Local Government Minister Nanaia Mahuta released the long-signalled "Three Waters" decisions this week. saying the move on drinking water, wastewater and stormwater infrastructure would save ratepayers money.
It would also result in better, safer services, and help ensure that the expected $120 billion to $185b in investment over the next 30 years could be made.
Meanwhile, Māori self-determination will be "something that brings us together as a country", Māori Development Minister Willie Jackson said as he unveiled the next steps for Aotearoa to realise its international obligations to indigenous peoples.
Speaking at his marae in Tāmaki Makaurau, Ngā Whare Waatea, Jackson announced by the end of 2022 the Government would have signed off on a plan to implement the United Nations Declaration on the Rights of Indigenous Peoples (Undrip) - the first in the world to have done so.
It comes after a heated few months in Parliament after opposition parties leaked Government-commissioned document He Puapua, produced in 2019 to advise how New Zealand could realise its commitments under the Declaration.
It included a roadmap to 2040 by which time it envisages various co-governance and Māori-run arrangements to address the huge inequities currently facing Māori.
And there was some levity in Parliament, as a hate speech debate saw Prime Minister Jacinda Ardern suggest the country's opposition leader was a "Karen."
The insult, popularized last year by an internet meme, broadly refers to an entitled White woman who is unafraid to use her privilege to make unreasonable demands.

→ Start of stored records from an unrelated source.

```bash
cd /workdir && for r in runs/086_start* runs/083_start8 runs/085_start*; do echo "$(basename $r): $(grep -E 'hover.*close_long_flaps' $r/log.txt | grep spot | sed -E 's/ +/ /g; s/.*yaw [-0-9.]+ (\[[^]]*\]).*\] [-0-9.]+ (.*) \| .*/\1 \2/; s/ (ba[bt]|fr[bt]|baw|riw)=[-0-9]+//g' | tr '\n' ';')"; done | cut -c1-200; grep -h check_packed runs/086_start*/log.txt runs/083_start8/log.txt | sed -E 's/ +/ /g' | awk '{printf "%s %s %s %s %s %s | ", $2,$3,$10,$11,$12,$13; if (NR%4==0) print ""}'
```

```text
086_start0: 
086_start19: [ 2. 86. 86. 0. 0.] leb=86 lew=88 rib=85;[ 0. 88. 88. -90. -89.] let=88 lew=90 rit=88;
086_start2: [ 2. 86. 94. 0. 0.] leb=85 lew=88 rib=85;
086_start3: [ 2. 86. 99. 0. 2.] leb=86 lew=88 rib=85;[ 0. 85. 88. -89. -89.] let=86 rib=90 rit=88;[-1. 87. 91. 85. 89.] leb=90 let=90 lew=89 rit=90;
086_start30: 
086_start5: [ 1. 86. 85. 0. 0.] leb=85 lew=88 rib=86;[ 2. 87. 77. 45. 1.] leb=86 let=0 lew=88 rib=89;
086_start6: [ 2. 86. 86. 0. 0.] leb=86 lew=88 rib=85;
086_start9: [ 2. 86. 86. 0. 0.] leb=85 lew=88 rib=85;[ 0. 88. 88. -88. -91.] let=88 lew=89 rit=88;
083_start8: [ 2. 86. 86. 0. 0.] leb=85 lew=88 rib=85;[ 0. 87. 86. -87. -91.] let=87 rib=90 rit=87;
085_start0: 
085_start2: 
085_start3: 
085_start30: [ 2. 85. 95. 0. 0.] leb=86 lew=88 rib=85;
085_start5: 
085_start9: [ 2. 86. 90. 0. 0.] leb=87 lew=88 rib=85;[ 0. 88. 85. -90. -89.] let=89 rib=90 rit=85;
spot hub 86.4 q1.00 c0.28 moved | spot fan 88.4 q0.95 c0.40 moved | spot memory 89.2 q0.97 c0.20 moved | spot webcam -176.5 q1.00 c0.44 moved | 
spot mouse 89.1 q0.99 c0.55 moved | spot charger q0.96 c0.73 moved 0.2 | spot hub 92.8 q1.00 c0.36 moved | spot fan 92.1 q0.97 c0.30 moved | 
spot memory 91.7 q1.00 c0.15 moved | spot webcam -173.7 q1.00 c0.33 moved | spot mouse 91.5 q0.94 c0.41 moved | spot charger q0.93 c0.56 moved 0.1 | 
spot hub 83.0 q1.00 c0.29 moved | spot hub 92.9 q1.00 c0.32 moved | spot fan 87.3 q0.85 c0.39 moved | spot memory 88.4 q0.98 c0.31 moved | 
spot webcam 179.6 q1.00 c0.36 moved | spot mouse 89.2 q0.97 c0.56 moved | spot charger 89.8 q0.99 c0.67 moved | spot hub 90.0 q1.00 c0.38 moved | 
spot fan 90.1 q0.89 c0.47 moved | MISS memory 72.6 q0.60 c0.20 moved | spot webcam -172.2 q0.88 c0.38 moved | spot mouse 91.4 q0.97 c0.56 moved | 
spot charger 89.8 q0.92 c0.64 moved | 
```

Parliament had been debating New Zealand's hate speech laws, with Ardern's government proposing harsher penalties for inciting discrimination and violence. The proposal comes in response to the deadly 2019 Christchurch mosque attacks. A Royal Commission inquiry afterward concluded the law did not adequately deal with hate speech and hate crime, and recommended stronger measures.
But the proposed changes have been sharply criticized by opposition parties, who argue it would infringe on freedom of speech and that existing laws are sufficient.
"Will calling a middle-aged white woman a 'Karen' now be a crime under Jacinda Ardern's law?" tweeted Judith Collins, opposition leader and head of the center-right National Party, on Tuesday.
Collins reiterated her opposition to the law in parliament Wednesday, arguing it would "shut down debate on hate speech."
"I disagree with that statement," Ardern replied. "I also, as it happens, disagree with (Collins') statement on Twitter, that somehow it will become illegal to call someone a 'Karen.' That is absolutely incorrect, and I apologize, that means these laws will not protect that member from such a claim."
The statement was met with laughter and scattered applause from other members of parliament, and a tight-lipped smile from Collins.